That is kind of the difference between someone who is an entrepreneur and will succeed with their own business and not. And if you just don’t have that in you. If you’re like; that sounds too hard. I don’t know that I can do that. Then having a business is not going to be something that you’re up for; honestly.

So a couple of things that I want to throw out there with this concept of; ‘What if I fail?” {laughs} I think you should expect to fail. And not in a negative way.

Cassy Joy: Yes!

Diane Sanfilippo:  So this is kind of a; what is the worst-case scenario? I remember doing this back in the day when I was quitting my full-time job. I was making 6 figures as a user interface designer for a web startup here in San Francisco. That’s the last job that I’ll ever have, where someone else; I’m on their payroll and their dictating my hours and all that stuff. But what I did was; it’s kind of the cliché pro and con list, in a sense. What’s the best-case scenario; what’s the worst-case scenario?

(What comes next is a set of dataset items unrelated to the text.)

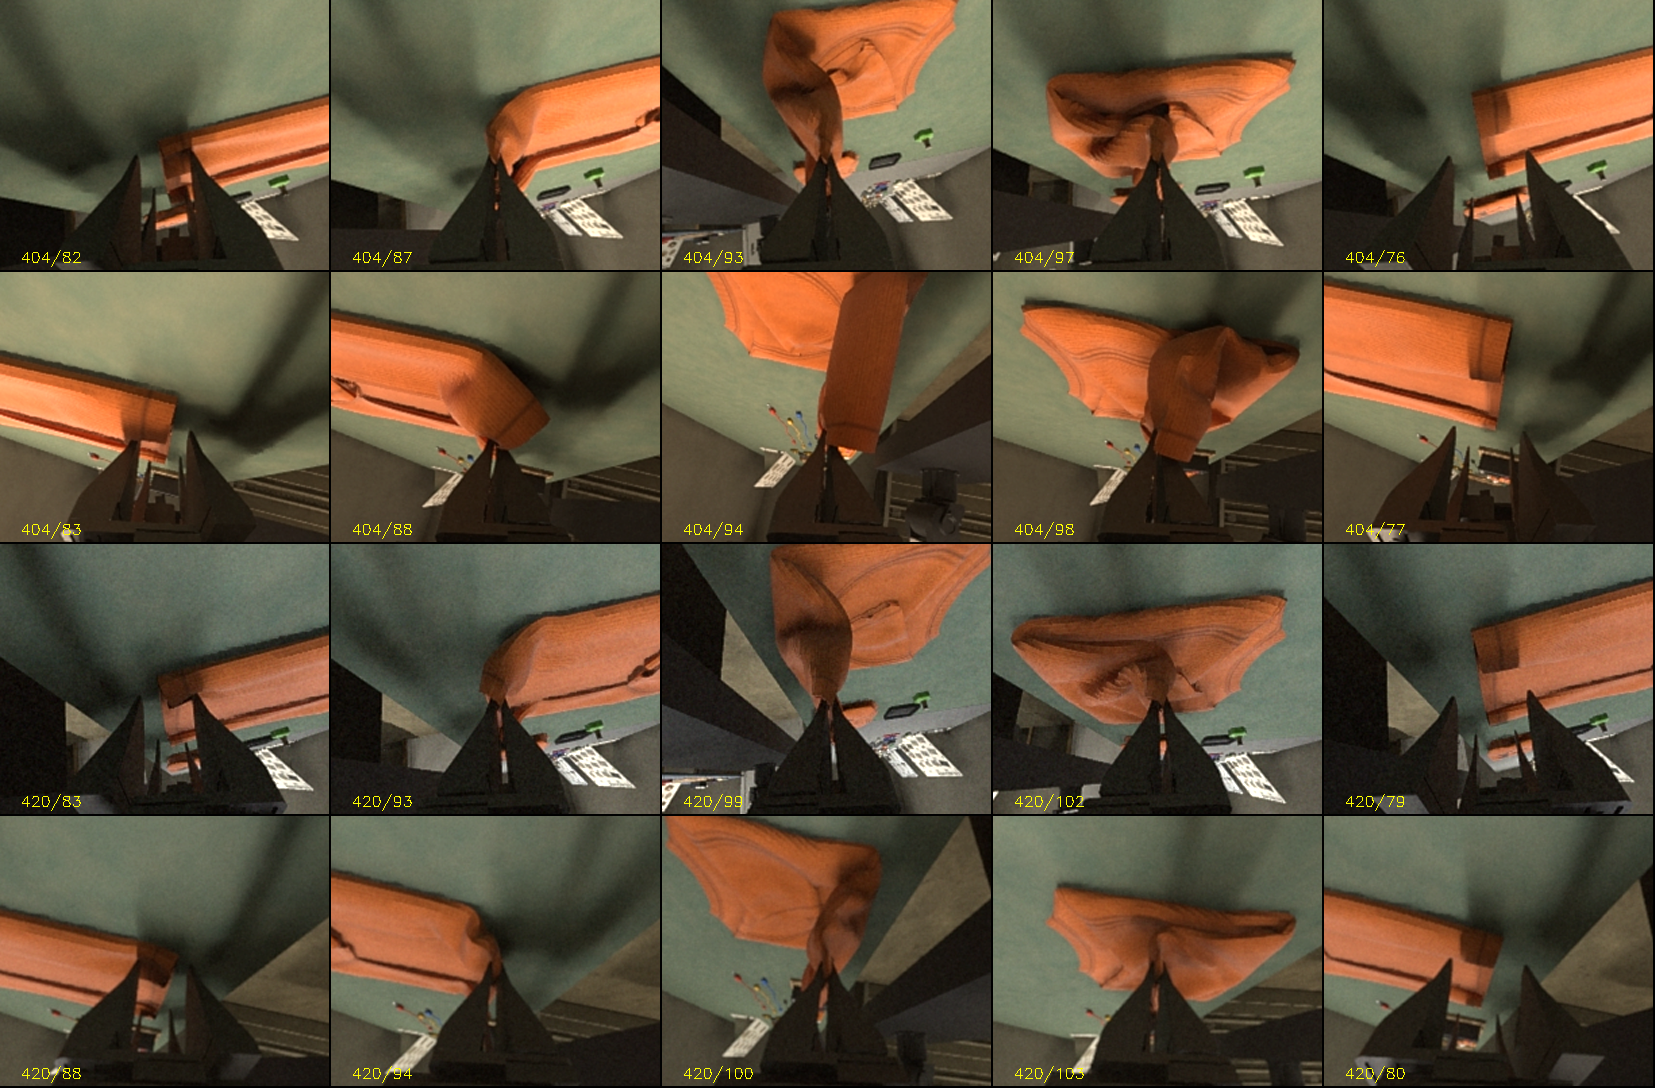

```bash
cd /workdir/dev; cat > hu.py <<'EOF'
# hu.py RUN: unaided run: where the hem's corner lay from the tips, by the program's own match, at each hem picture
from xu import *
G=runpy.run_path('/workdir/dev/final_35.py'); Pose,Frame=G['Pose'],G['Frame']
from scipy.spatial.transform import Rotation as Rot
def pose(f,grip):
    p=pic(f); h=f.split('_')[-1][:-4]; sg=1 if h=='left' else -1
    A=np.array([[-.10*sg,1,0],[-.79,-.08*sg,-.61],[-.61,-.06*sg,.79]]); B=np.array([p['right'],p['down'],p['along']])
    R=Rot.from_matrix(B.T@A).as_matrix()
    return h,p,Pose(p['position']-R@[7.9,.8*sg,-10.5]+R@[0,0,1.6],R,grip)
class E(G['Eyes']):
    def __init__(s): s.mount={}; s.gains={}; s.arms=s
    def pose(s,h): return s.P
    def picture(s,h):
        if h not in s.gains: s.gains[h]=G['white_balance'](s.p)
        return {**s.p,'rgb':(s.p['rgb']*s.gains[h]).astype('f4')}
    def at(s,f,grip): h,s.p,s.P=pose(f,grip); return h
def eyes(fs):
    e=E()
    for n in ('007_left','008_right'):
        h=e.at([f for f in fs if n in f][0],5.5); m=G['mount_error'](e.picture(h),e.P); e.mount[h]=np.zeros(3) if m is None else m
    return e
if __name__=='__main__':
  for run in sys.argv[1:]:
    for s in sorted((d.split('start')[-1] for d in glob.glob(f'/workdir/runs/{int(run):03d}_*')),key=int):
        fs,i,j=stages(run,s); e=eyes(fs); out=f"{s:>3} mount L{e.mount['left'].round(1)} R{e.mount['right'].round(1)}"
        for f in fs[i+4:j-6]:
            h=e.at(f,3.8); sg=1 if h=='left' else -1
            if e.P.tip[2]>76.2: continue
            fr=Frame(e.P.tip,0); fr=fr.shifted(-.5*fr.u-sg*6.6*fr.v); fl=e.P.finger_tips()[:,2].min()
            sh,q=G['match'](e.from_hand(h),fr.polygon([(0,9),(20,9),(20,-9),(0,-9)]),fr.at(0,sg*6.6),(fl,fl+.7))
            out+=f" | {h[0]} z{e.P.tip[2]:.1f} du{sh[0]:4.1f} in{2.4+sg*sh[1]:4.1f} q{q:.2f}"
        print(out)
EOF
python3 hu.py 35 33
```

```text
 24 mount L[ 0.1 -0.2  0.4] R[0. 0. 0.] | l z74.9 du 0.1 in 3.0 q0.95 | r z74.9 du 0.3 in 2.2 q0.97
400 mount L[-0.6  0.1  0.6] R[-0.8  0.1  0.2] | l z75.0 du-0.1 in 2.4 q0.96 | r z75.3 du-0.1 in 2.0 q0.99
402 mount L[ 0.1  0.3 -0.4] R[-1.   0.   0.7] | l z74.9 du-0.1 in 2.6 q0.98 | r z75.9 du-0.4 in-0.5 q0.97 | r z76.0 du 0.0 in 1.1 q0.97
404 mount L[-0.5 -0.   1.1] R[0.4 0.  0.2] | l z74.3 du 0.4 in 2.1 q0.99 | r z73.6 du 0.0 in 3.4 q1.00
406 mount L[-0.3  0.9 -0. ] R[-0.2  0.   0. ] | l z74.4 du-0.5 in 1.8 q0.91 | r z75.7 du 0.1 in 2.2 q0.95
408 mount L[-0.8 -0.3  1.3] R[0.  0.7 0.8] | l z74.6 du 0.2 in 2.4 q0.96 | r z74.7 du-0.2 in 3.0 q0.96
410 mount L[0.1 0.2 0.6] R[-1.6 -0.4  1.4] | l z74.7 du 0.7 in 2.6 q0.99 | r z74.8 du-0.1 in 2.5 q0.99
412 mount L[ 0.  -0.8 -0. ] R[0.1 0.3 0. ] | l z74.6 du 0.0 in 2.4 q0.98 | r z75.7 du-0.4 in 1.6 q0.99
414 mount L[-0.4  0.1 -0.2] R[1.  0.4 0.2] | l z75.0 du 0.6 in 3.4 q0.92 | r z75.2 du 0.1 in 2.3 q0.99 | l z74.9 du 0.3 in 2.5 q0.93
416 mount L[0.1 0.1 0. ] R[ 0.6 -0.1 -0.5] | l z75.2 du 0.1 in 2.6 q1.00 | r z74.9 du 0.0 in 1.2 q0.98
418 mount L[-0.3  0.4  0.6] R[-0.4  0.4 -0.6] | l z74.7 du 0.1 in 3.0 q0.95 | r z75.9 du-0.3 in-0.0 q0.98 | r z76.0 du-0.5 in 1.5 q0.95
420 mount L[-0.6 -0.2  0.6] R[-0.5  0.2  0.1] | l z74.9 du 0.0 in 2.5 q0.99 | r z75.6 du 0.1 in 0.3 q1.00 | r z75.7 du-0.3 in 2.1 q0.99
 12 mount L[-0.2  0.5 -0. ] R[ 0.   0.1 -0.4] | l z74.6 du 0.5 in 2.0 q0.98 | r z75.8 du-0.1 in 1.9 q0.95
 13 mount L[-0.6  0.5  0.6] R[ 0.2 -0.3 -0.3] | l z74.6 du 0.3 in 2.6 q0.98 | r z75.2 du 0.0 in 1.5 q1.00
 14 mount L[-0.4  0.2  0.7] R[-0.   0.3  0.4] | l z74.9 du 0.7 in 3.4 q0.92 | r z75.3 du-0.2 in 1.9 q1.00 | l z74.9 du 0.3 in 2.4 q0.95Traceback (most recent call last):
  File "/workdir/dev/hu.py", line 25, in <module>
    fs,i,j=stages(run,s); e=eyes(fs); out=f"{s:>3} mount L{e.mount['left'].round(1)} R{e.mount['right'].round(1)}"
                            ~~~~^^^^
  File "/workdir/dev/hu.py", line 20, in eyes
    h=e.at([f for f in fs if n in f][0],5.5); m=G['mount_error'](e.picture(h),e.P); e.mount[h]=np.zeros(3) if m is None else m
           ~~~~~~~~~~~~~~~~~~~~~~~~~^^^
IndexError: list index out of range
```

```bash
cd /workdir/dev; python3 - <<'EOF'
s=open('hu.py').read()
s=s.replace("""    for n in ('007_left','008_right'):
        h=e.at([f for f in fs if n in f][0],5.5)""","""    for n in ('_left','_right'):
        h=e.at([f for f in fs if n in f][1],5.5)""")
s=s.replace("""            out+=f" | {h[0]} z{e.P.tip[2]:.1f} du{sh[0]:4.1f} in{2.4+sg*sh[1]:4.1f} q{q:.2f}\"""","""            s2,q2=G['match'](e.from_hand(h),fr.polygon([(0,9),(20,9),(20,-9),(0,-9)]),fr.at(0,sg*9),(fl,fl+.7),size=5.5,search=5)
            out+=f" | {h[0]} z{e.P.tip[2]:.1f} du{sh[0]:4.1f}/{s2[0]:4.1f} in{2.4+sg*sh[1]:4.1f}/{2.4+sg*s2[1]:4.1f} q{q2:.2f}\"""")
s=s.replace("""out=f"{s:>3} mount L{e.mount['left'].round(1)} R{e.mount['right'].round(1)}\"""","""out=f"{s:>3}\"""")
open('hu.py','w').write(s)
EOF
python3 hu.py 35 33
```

I think a lot of people presume that writing down worst case scenarios will manifest that, or it’s negative. And I think it’s the most practical thing you can do. Two things; one, realize that the worst-case scenario is probably not that bad, first of all. For me, at the time, it was; I’ll have to move back in with my parents. I know that’s not an option for every person. But at the time, it was like; if I can’t pay the rent, I move back home to New Jersey. At the time. And guess what? I eventually actually chose that for a variety of reasons. I moved out of San Francisco back to New Jersey for a period of time while I was writing Practical Paleo.

So expecting that you might fail, and making a plan for it. What is the contingency plan? What is the plan B? Because so much anxiety gets produced when you’re living in the future, you’re not living in the present. You’re living in the future, in a time period that you cannot 100% affect. We just talked about; you have control over X amount. You can influence X amount of what’s going to happen. And then there’s a certain amount that you can’t.

So if you anticipate; what’s the worst-case scenario. I fail at this, I lose X amount of money, whatever. OK; what will I do? What will I do if that happens? This is; we have to think about, how do you talk to a child when they fail at something? It’s like; ok you dust yourself off. So now what? I think that question of, “Now what?” A lot of people are just afraid to even get into; “What will I do after that?”

You guys; in the back of my mind, when I quit my job, and I was building my nutrition practice. And then when I decided to move back home and write Practical Paleo, or whatever; in the back of my mind, I’m like; well, if some of this doesn’t work out, maybe I’ll just go back and work at Trader Joe’s. {laughs} You can’t have an ego about it. If you want to do something that you’ve never done before. If you want to do something that you’re kind of unsure about, you truly have to remove your ego from it. Strip away what we talked about; other people’s thoughts and feelings. And not be so worried about what other people think of you.

Because guess what? I did have all those moments in my history where when I was 30, and I was starting Balanced Bites back in the day as a meal delivery business, that’s when I was working at Lululemon. I was working at Lululemon part time after I quit; I don’t remember which job I quit. {laughs} I think I had quit my graphic design job to create Balanced Bites as a meal delivery business here in San Francisco. So while I was planning Balanced Bites, I needed to pay the rent. So I had this part time job at Lululemon. And it was not beneath me. And at 30 years old, that’s what I was doing. And that’s fine. And I still sometimes daydream about not doing anything that I’m doing, and it’s like; what if I just go work at Trader Joe’s? That sounds like it would be really fun, and much easier than all this other hard work that I’m doing.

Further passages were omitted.